Il robot che non sembra più me

 

di Pierluigi De Rosa

  

Quando negli anni ’60, Asimov enunciava le tre regole della robotica[1], tracciava, contemporaneamente, una linea di confine tra l’uomo e la macchina. Nessuna macchina poteva recare danno ad un essere umano, ma nell’era della meccanica, in cui le risorse del nostro mondo sembravano inesauribili, la battaglia tra l’uomo e la macchina sembrava avere un esito scontato. Esisteva una gerarchia perfetta che rifletteva il processo di sviluppo che in quegli anni si andava delineando: l’uomo servito dalle macchine, un inarrestabile sviluppo della meccanica applicata alle linee di produzione capace di liberarlo per sempre dalla catena di montaggio e dalle pratiche del lavoro manuale.

Nessuno poteva immaginare che l’attacco delle macchine sarebbe avvenuto indirettamente, spostando la competizione dal livello fisico a quello economico.

Già Philip Dick svincola le macchine dalla loro dimensione meccanica e le dota di emozioni, attese e speranze. Simili agli esseri umani, invidiano a questi ultimi una vita che a noi sembra brevissima. Gli androidi di Blade Runner non sono più robot figli della modernità, ma riflettono un’umanità di serie B, senza prospettive e risorse sufficienti. In questa metafora del capitalismo dello scorso millennio c’è già l’epilogo catastrofico, in cui le risorse diventano insufficienti e sono le macchine ad uscirne vincitrici, aiutate dall’unico essere in grado di decidere le sorti della battaglia: l’uomo.

La sindrome del nuovo millennio è quella del dottor Frankenstein, in cui la creatura sfugge al suo creatore.
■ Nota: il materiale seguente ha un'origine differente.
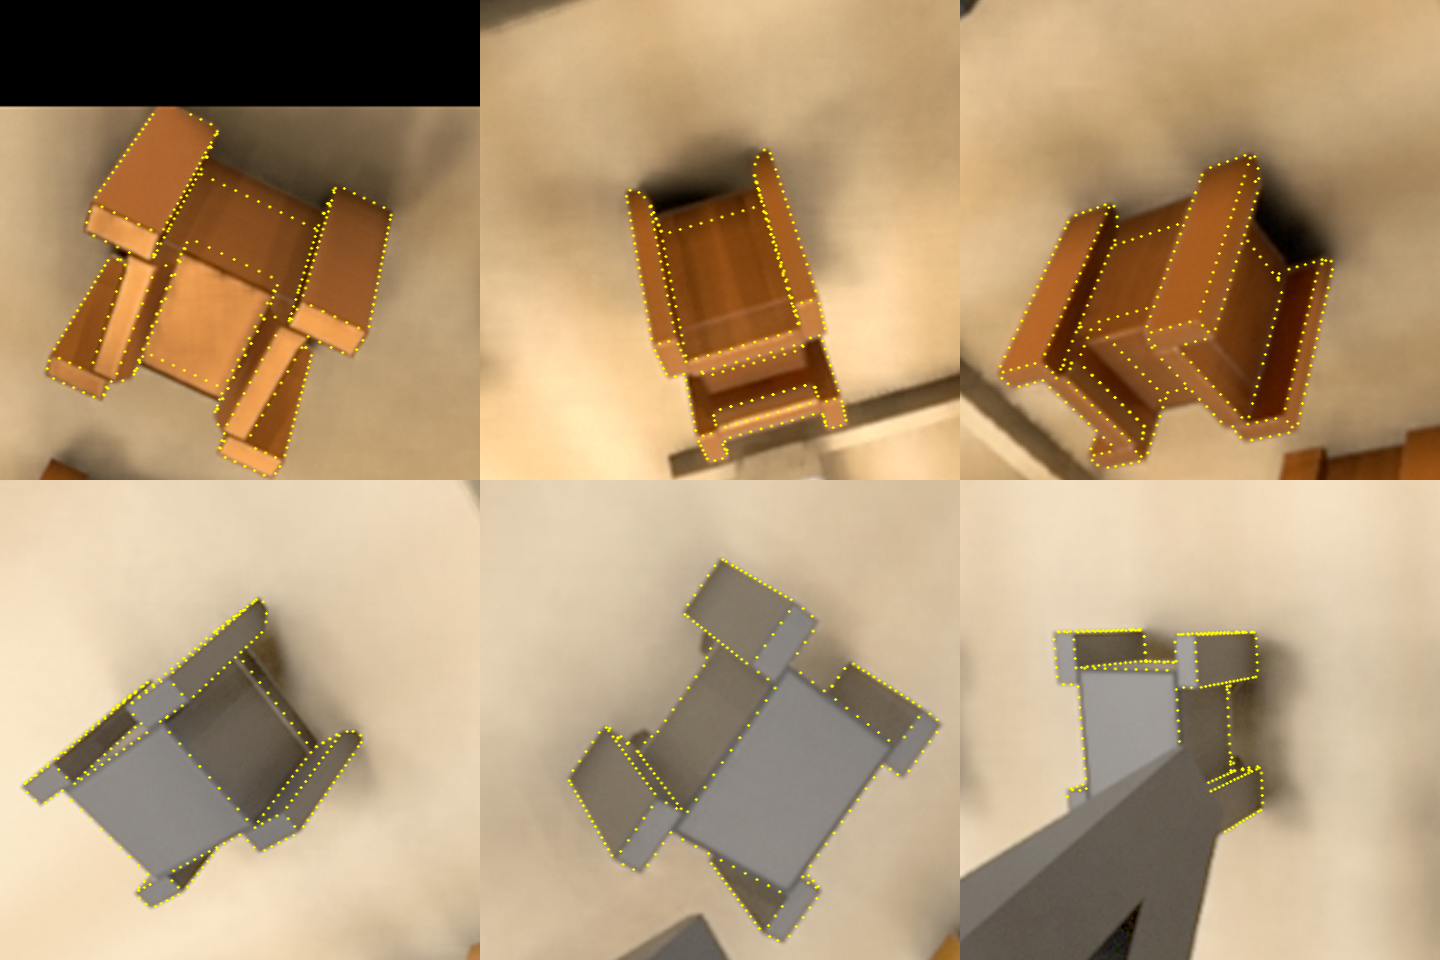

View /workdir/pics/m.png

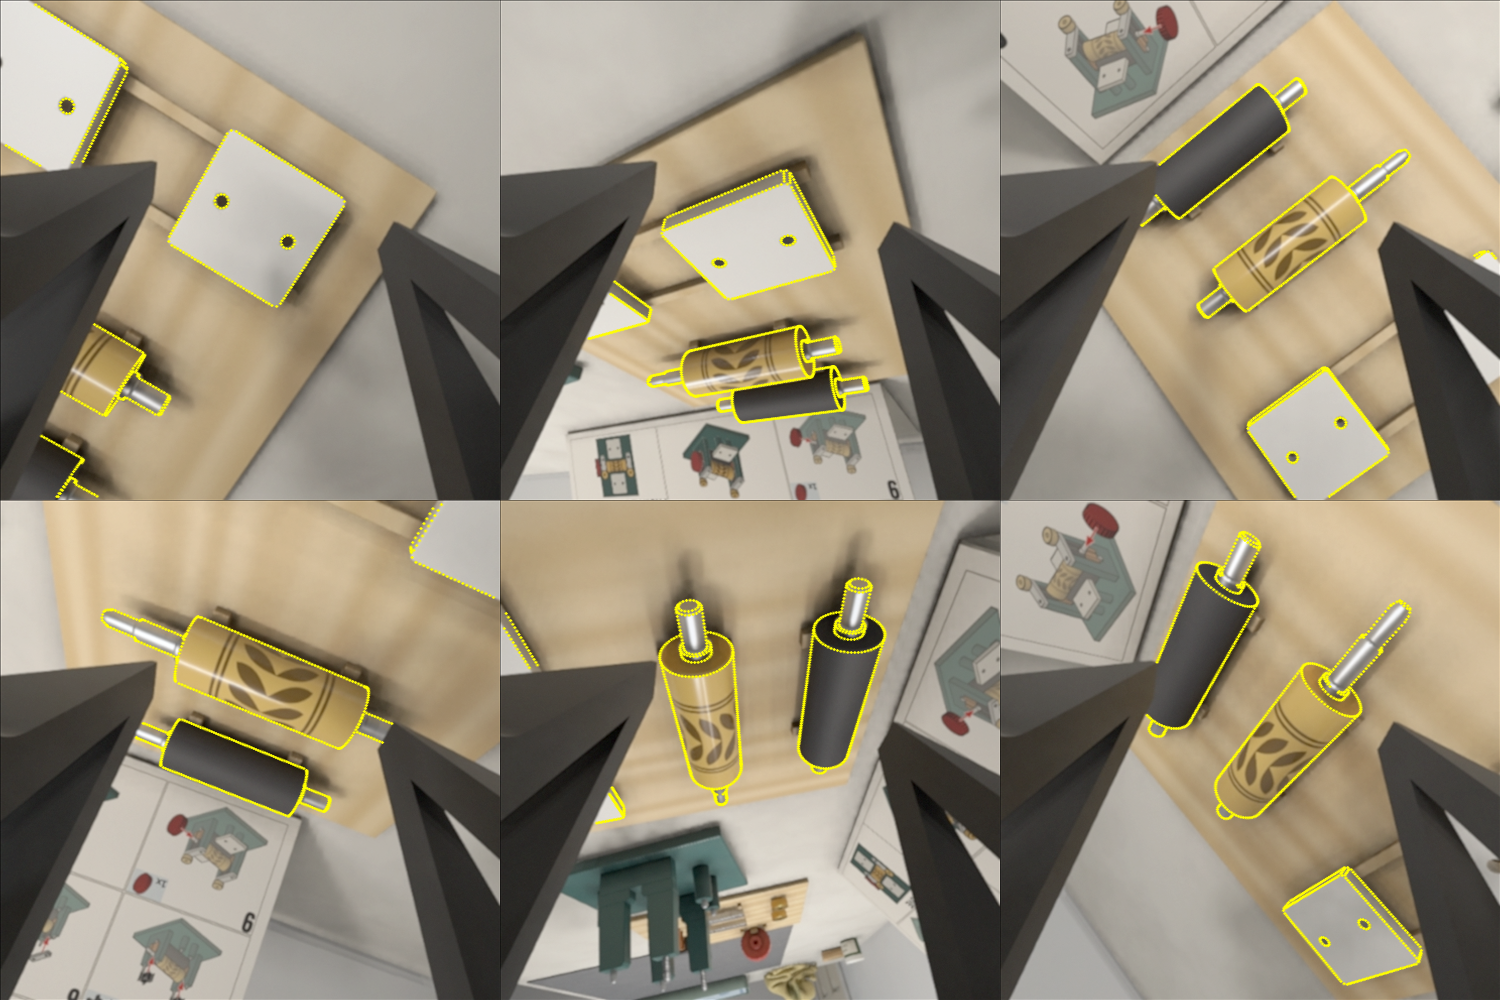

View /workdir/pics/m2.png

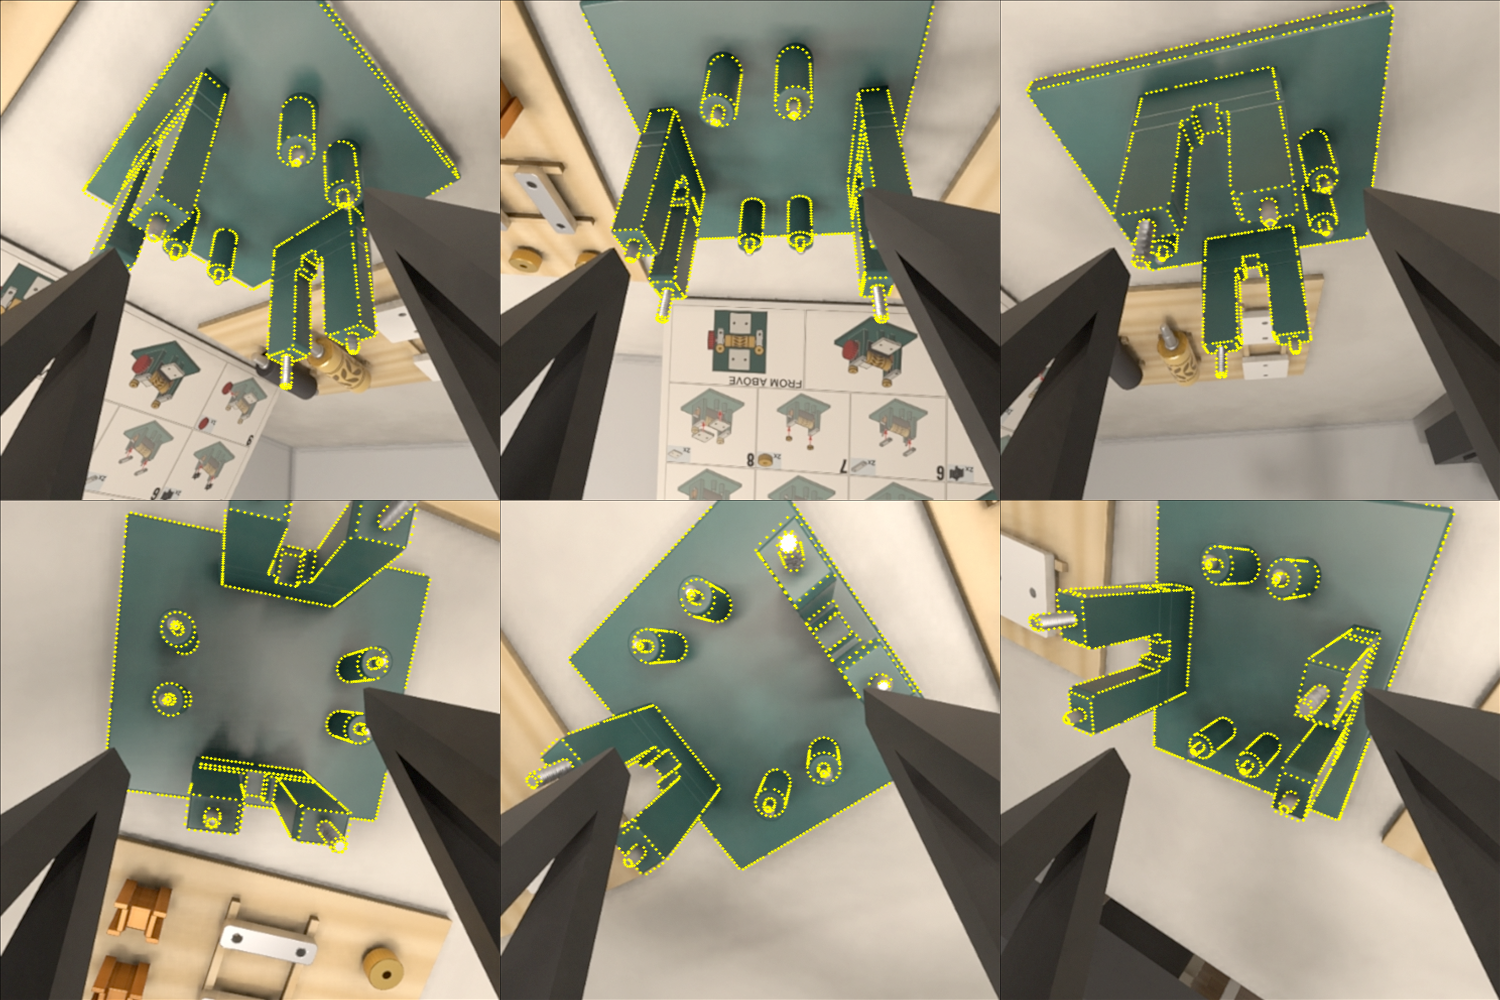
Senza rispetto e senza pietà le macchine del futuro si impadroniscono di un pianeta, di cui noi siamo la più alta espressione evolutiva, trasformandoci in energia. Sono i nuovi robot di Matrix, che allevano esseri umani per trasformarli in pura energia, necessaria alla loro sopravvivenza. Ma non è solo la parabola discendente di una fantascienza, che, nell’ultimo trentennio, ha proiettato la paura diffusa e crescente per una tecnologia di cui non abbiamo più il controllo, ma è anche l’affermarsi del principio della non corporeità dell’essere umano, indispensabile per affrontare gli orrori di un nuovo mondo, a cui nessuno ci aveva preparato.

In Matrix gli uomini sono collegati alla matrice, immensa rete neurale, dove vivono una vita virtuale che ricostruisce fedelmente il mondo del XX° secolo. Mentre il loro corpo dimora in piccole vasche alimentate da liquidi, la loro mente vive nel secolo scorso, insieme a milioni di altre menti, creando una dimensione virtuale, ma sociale, che la fa apparire reale. “Senza l’illusione di una vita gli uomini tendevano a morire” afferma Morpheus, così le macchine hanno creato la “grande illusione” capace di ingannare la percezione del reale e rendere vero il virtuale. La matrice risponde ad un’esigenza sociale, la necessità di essere accettati e di condividere un universo comune. Tale condizione non richiede più un corpo per essere accettati all’interno di una nuova agorà virtuale.

Si afferma la nuova concezione dell’umano; un principio che rende l’uomo cosciente di sé anche senza il suo corpo. Alla consapevolezza del sé, unione di mente e corpo, si sostituisce la consapevolezza del pensiero, vero ed inequivocabile segno distintivo dell’essere umano. La scelta è consapevolezza: la possibilità di orientare la propria mente rappresenta essa stessa la certezza di essere umani.

 


[1] 1. Un robot non può far del male ad un essere umano, né permettere — non intervenendo — che qualcosa o qualcuno facciano del male ad un essere umano. 2. Un robot deve sempre obbedire agli ordini impartiti da un essere umano, a meno che essi non confliggano con la Prima Legge. 3. Un robot deve sempre salvaguardare la propria esistenza, a meno che così facendo non debba infrangere la Prima o la Seconda Legge.